Alas, not everybody chooses to be good; some individuals require regulation. Shame and stigma are, in the end, indispensable for reproducing the good society. Those who are made to feel this way by others, or who have internalized the generalized other, are aware of the norms conducive to prosocial behavior. Danni did not fully internalize such norms. And he has rejected his duty to be good. It’s possible that he feels shame but is encouraged by those who tell him he should not feel this way. He needs help from those around him, not their affirmation; his failure to observe norms should not be positively sanctioned. It is not cruel to shame him. On the contrary, it is cruel to affirm his abnormality. In his right mind, he would not want this burden for himself. Nor would he wish to impose it on others. It is harmful to children and society more broadly to allow him to behave as if his perversion were normal. And it is harmful to Danni. He needs help to be a good person, and that begins by making sure he knows he is not.
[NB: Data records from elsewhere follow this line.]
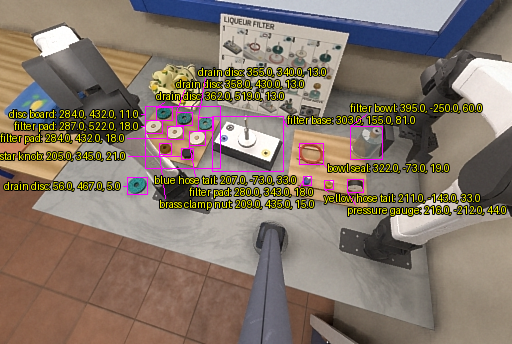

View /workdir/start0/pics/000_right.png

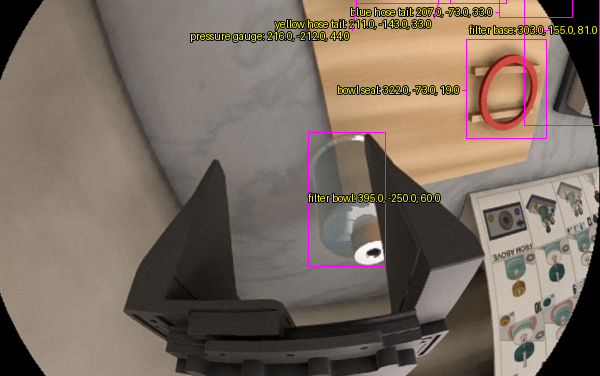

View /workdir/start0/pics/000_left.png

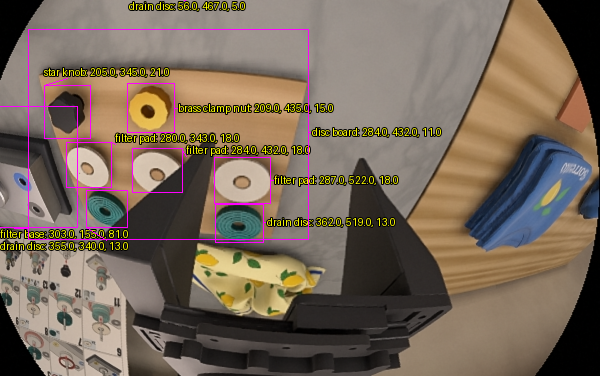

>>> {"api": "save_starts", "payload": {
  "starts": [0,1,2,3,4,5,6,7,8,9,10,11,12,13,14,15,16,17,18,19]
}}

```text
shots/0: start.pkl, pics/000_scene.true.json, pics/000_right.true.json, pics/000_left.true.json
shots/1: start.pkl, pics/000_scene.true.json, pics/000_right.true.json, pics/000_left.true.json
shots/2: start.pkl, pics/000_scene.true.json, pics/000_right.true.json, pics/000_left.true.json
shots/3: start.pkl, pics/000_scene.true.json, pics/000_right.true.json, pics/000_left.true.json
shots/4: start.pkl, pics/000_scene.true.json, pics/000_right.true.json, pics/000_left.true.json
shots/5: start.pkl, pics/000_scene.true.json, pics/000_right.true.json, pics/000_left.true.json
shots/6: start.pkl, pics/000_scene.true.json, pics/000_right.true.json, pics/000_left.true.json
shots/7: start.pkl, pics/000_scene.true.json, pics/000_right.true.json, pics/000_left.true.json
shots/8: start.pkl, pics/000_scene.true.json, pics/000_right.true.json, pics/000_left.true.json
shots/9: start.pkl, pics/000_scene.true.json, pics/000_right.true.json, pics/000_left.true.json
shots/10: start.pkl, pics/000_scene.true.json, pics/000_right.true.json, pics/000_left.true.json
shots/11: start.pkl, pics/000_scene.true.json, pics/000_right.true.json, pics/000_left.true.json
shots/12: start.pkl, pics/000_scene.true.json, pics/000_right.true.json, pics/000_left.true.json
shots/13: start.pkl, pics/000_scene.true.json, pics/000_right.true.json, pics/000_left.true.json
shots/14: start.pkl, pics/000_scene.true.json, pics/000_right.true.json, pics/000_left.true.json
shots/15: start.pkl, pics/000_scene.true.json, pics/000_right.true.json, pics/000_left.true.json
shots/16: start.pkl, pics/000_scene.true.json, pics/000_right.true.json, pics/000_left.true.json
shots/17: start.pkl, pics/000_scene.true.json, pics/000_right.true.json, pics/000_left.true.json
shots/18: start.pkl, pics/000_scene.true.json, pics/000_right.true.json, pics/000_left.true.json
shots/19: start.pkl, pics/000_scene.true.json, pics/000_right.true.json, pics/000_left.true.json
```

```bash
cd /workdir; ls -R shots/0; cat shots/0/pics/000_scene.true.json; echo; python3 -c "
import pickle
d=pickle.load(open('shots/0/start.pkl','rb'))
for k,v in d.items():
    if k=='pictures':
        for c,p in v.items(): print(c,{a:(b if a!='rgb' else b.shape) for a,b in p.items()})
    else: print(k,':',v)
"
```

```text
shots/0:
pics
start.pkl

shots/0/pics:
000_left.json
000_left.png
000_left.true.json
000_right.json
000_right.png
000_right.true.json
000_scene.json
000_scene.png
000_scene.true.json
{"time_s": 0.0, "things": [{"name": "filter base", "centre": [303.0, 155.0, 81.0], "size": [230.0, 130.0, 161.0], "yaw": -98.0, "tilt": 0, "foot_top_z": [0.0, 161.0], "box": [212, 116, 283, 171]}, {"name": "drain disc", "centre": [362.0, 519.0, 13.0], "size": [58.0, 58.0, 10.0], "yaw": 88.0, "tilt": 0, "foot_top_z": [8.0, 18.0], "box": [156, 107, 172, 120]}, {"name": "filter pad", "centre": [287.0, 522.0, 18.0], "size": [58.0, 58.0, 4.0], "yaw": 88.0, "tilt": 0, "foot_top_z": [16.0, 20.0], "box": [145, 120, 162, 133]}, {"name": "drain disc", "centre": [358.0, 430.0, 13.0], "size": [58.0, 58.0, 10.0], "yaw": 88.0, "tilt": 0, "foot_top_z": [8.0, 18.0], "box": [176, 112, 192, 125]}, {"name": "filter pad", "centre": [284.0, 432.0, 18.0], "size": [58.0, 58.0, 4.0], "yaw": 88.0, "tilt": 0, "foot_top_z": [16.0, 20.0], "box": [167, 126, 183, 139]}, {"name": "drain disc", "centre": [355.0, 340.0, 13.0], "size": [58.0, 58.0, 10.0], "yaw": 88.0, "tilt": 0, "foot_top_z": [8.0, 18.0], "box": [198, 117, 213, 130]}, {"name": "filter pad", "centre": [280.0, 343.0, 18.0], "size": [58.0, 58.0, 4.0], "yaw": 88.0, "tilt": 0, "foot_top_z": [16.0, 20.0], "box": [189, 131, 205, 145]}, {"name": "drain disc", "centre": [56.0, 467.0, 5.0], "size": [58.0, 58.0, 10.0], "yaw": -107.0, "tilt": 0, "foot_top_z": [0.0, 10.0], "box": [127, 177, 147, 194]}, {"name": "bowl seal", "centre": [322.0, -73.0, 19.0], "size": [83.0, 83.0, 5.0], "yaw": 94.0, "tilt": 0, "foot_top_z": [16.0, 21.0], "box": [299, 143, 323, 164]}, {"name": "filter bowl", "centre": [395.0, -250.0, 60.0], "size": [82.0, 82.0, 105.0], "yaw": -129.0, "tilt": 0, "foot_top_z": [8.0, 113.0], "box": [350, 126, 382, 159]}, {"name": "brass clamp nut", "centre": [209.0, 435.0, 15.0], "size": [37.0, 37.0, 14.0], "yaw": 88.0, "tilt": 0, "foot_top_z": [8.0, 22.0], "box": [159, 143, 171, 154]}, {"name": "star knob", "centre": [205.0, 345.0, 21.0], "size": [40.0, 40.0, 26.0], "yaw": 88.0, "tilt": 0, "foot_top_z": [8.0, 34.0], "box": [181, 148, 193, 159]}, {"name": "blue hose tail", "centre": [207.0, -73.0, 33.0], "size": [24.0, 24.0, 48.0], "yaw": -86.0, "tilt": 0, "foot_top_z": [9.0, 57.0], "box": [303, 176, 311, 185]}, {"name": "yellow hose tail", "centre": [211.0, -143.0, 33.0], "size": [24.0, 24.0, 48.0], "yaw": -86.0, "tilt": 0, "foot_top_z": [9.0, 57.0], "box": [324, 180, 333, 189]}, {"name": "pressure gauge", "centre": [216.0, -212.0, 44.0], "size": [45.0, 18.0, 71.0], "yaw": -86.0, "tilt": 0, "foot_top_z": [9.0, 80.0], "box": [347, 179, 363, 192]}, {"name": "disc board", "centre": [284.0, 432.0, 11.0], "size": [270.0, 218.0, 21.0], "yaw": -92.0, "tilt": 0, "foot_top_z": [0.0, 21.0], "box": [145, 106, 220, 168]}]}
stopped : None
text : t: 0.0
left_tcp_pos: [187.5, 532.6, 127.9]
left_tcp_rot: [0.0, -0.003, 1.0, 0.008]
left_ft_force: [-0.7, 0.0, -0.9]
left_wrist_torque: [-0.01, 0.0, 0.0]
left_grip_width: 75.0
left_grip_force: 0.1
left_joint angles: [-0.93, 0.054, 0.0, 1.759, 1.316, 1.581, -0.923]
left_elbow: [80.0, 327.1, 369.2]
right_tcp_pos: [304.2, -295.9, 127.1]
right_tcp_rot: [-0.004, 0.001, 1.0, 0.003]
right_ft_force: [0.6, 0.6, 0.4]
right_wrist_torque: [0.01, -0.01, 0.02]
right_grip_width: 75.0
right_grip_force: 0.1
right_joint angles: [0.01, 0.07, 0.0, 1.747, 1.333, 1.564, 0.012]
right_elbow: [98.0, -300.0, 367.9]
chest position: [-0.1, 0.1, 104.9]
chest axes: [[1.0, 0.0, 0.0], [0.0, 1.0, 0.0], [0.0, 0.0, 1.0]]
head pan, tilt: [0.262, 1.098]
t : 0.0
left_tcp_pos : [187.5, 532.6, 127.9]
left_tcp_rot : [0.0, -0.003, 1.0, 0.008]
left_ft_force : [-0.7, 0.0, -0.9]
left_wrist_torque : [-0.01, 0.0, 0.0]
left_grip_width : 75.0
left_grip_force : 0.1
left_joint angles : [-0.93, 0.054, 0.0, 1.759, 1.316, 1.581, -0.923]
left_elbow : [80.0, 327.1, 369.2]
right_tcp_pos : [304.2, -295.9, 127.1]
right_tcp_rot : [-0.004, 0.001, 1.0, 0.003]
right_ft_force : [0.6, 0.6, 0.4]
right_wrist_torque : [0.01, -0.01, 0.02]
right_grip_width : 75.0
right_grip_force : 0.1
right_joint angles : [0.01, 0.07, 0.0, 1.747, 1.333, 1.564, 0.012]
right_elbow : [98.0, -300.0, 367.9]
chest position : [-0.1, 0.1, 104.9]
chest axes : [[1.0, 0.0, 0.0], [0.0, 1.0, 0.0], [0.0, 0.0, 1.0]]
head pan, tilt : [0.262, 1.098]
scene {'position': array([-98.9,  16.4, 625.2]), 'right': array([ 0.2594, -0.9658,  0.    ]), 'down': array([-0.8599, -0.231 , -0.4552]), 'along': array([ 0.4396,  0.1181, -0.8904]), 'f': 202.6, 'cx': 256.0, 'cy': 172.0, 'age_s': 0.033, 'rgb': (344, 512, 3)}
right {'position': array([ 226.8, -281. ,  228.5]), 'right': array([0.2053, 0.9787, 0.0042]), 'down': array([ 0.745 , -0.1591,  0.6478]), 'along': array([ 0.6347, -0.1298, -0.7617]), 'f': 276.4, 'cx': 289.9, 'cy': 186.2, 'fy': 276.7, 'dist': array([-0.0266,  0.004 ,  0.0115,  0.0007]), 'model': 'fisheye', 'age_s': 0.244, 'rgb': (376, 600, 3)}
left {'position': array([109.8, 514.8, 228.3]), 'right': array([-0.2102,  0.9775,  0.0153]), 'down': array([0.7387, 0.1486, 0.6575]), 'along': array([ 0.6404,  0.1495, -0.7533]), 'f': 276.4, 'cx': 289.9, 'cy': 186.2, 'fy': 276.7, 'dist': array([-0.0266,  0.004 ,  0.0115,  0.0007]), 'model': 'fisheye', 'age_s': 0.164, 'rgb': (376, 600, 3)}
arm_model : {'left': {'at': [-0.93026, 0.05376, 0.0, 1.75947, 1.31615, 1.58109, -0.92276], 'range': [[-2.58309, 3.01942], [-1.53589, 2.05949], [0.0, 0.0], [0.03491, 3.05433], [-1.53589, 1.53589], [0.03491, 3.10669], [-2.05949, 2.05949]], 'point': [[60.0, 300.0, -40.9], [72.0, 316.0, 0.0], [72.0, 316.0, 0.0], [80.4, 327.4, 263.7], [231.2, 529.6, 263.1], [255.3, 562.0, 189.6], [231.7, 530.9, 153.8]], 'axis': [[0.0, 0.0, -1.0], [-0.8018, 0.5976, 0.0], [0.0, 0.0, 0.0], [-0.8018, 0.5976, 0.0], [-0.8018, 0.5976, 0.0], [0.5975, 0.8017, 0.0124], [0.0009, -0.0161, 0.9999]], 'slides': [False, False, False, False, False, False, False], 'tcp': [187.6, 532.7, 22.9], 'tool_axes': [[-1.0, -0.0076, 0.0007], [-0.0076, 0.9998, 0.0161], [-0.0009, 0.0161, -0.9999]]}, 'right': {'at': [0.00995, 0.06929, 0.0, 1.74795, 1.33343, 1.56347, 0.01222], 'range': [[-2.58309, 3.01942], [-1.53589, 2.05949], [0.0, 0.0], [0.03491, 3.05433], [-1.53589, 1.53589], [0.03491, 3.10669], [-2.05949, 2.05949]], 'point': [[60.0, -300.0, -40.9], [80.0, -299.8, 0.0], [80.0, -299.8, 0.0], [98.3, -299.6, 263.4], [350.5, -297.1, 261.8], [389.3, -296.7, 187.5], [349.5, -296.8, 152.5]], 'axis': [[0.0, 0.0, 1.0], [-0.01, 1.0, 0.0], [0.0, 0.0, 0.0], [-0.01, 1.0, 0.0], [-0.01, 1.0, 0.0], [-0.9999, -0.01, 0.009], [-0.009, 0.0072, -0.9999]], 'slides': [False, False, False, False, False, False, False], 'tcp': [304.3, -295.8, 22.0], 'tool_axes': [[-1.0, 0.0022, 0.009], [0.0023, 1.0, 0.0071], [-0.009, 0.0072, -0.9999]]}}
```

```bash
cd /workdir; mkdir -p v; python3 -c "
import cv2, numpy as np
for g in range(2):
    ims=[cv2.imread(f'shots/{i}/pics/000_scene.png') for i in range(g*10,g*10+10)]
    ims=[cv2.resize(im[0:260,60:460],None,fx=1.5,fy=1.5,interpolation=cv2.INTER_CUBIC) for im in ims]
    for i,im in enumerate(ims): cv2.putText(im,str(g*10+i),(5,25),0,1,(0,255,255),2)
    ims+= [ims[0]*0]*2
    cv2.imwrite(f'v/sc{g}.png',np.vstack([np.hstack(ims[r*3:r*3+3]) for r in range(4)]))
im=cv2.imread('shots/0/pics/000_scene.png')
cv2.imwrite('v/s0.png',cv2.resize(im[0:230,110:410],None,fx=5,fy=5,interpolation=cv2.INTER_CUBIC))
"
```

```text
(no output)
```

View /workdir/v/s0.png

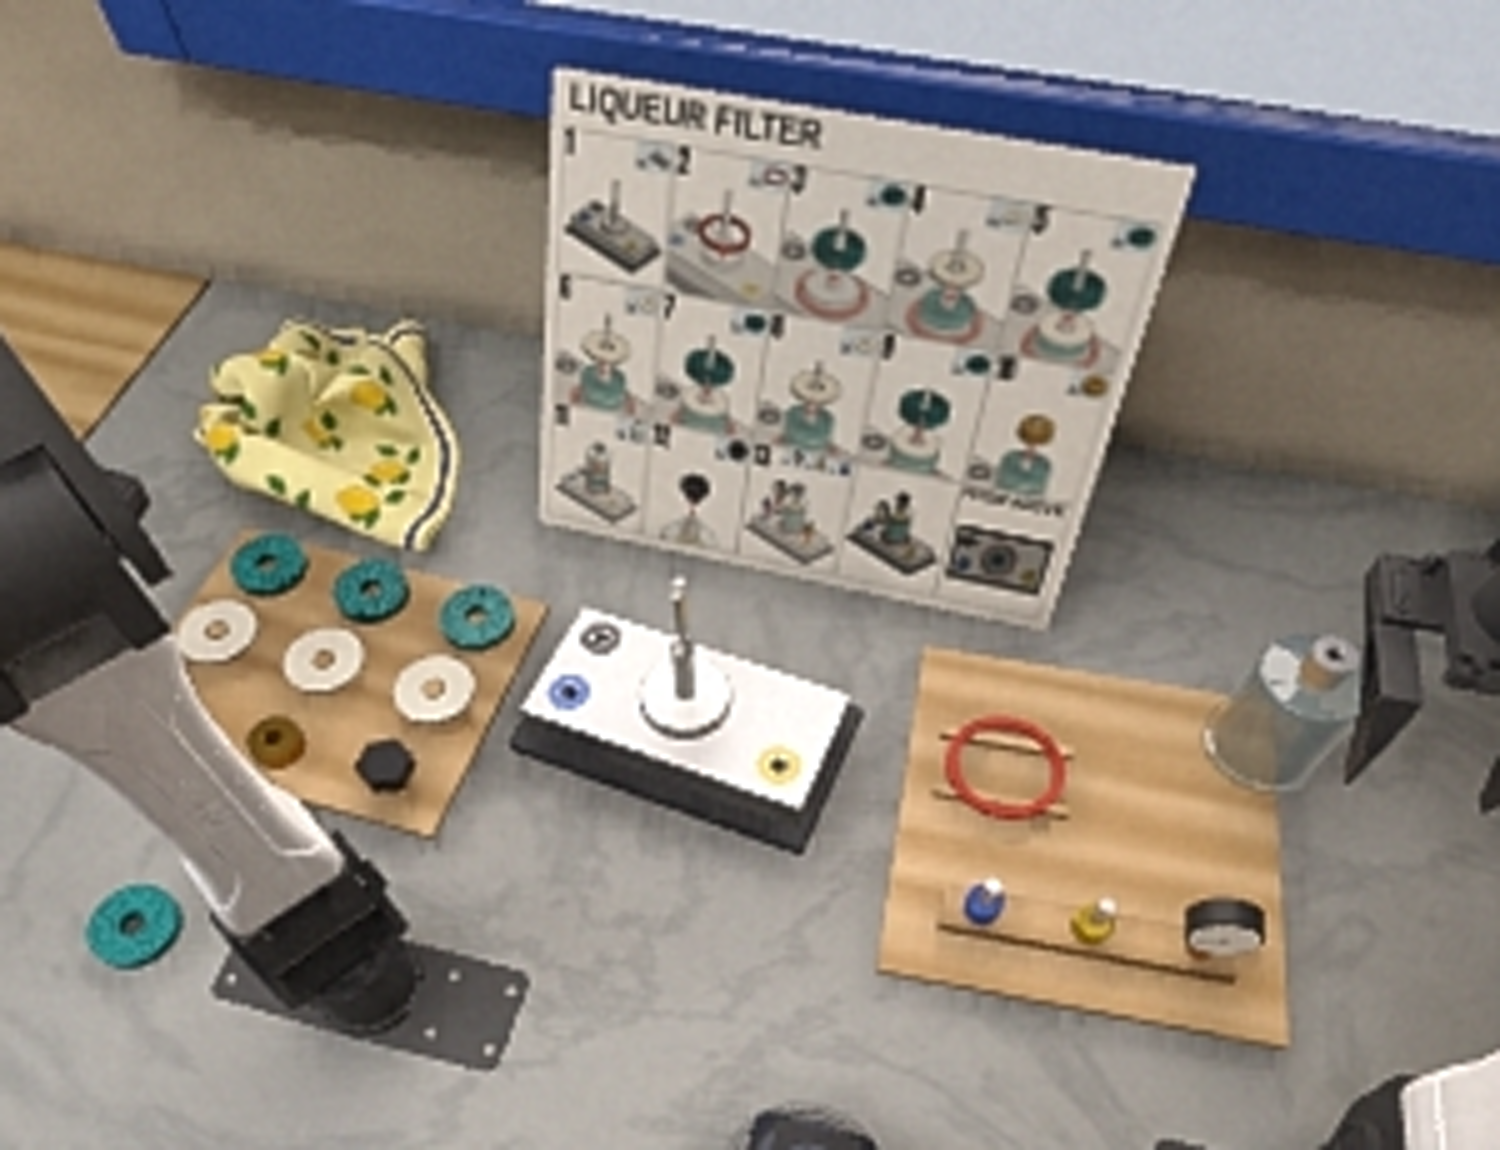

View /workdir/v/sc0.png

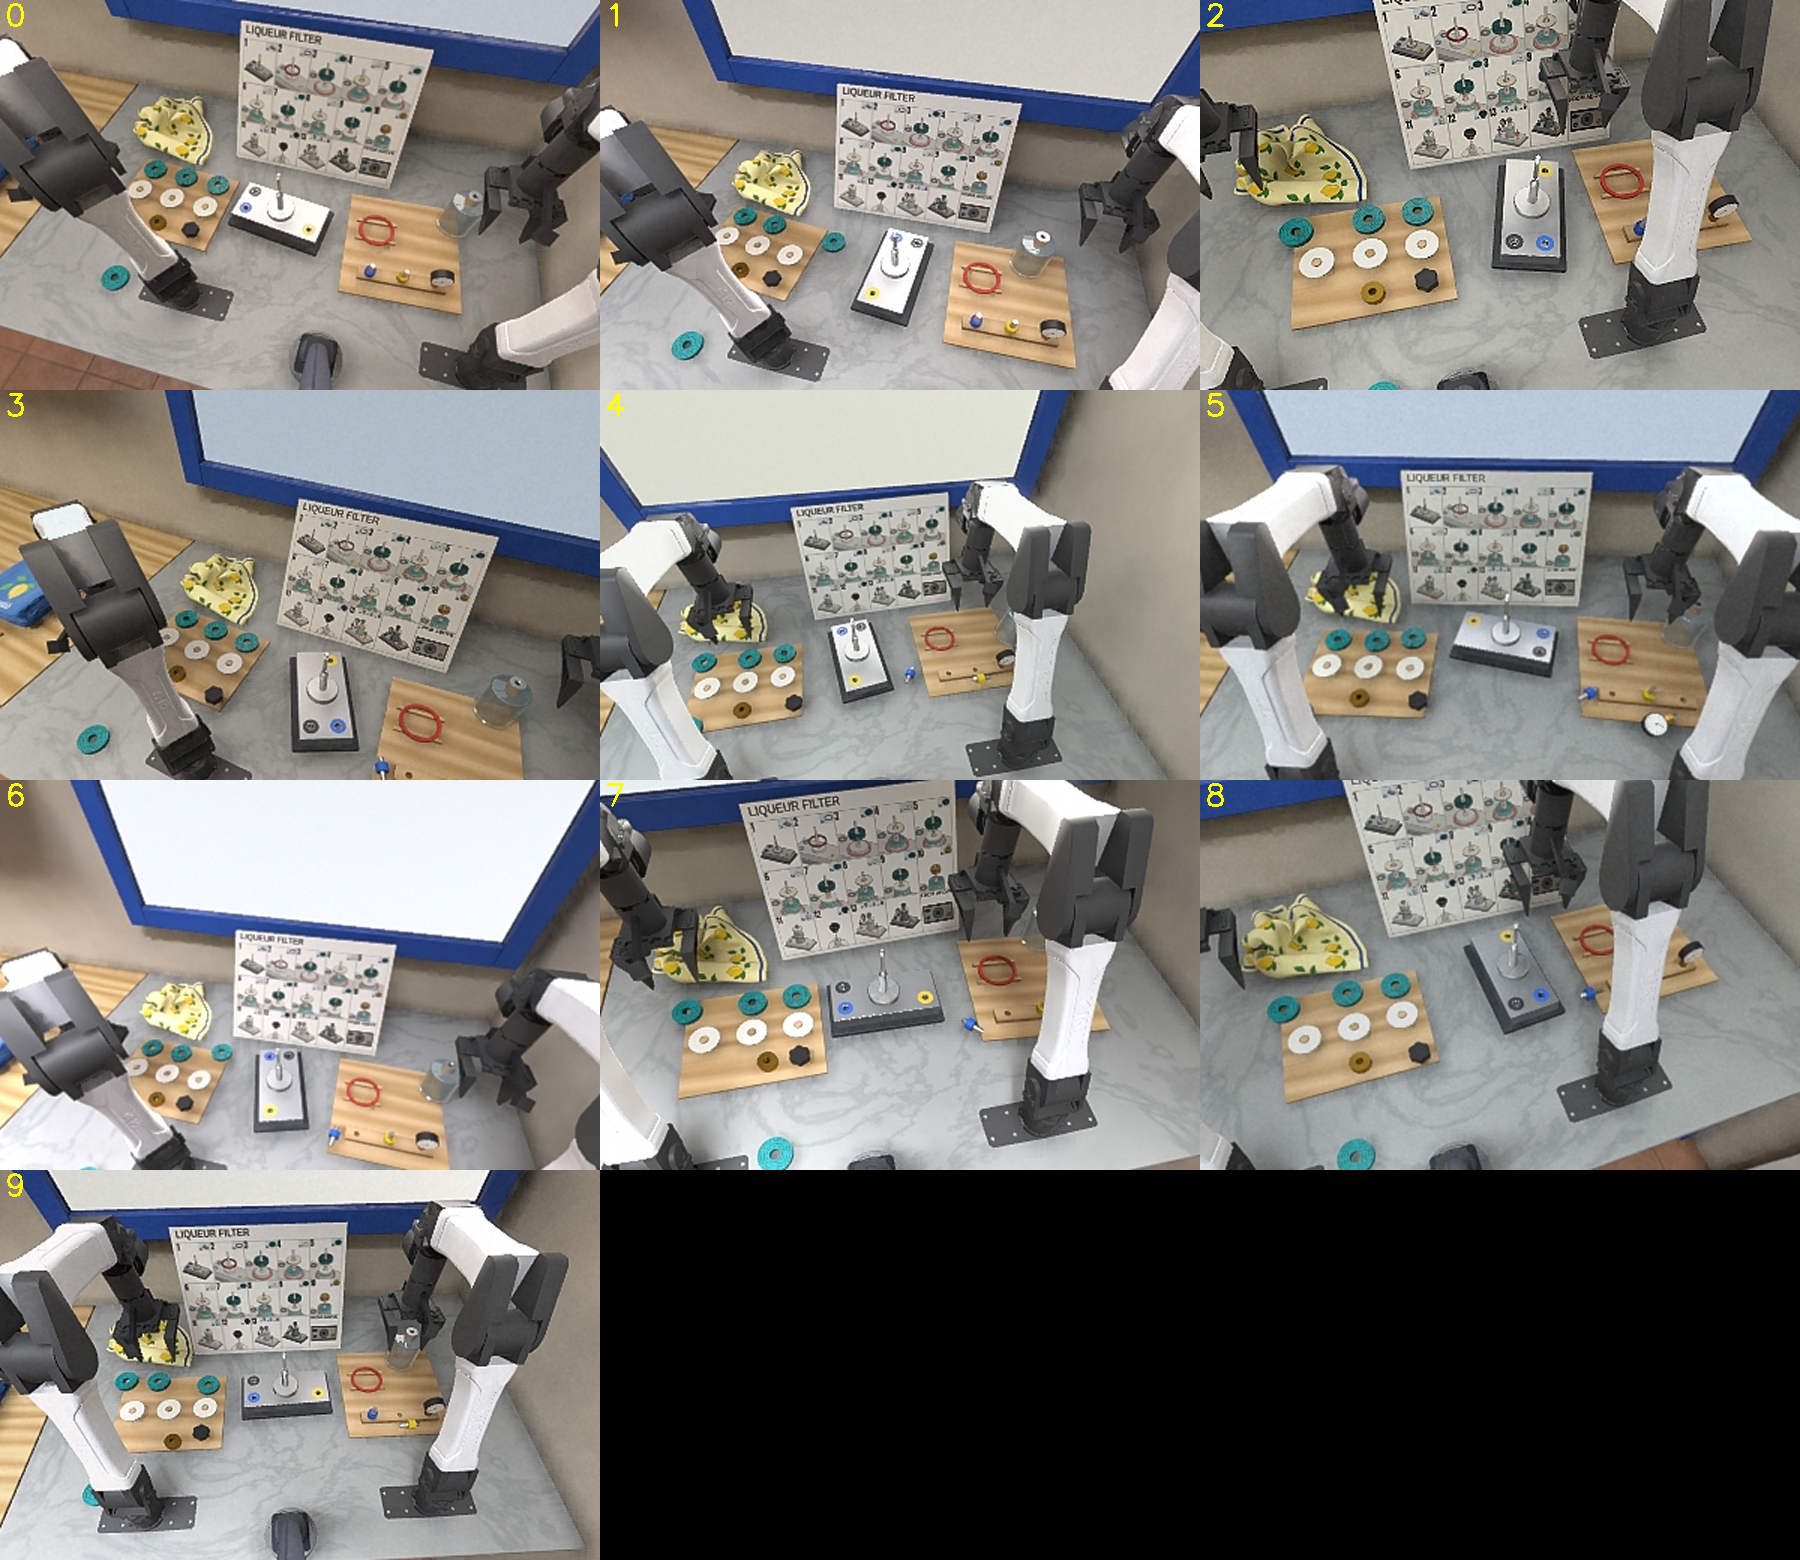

Durkheim is correct that there will always be deviance. Regulation will always be necessary. But pathological levels of deviance risk social disintegration, and the degrees of regulation needed to reintegrate individuals under conditions of widespread anomie potentially come with their own pathologies. It is far better to prevent chaos rather than bring order to it. The police are necessary, but a police state is undesirable; such a situation indicates that the people have lost the capacity for self-regulation. And heaven help us if the anarchists are the ones policing us.
There is no assurance that a better order will be reestablished in the wake of the one that has served us well. It is not as if the jury is out on the question of whether anarchism or socialism is a suitable replacement for liberal capitalism. There may be a better order, but it has not been presented to us, and the evidence that we would be better off under a different system would have to be demonstrated before upending the present social order (which itself has been warped by corporate power). The goal of queer praxis is that what will replace the present order will not be one conducive to human thriving, but will allow pathology to reign.
The future of a free society depends on ensuring that society never accepts Danni and his ilk as normal, for if pathology is normalized, then the society itself becomes pathological. This is what the queer movement seeks: to make us all destructive deviants.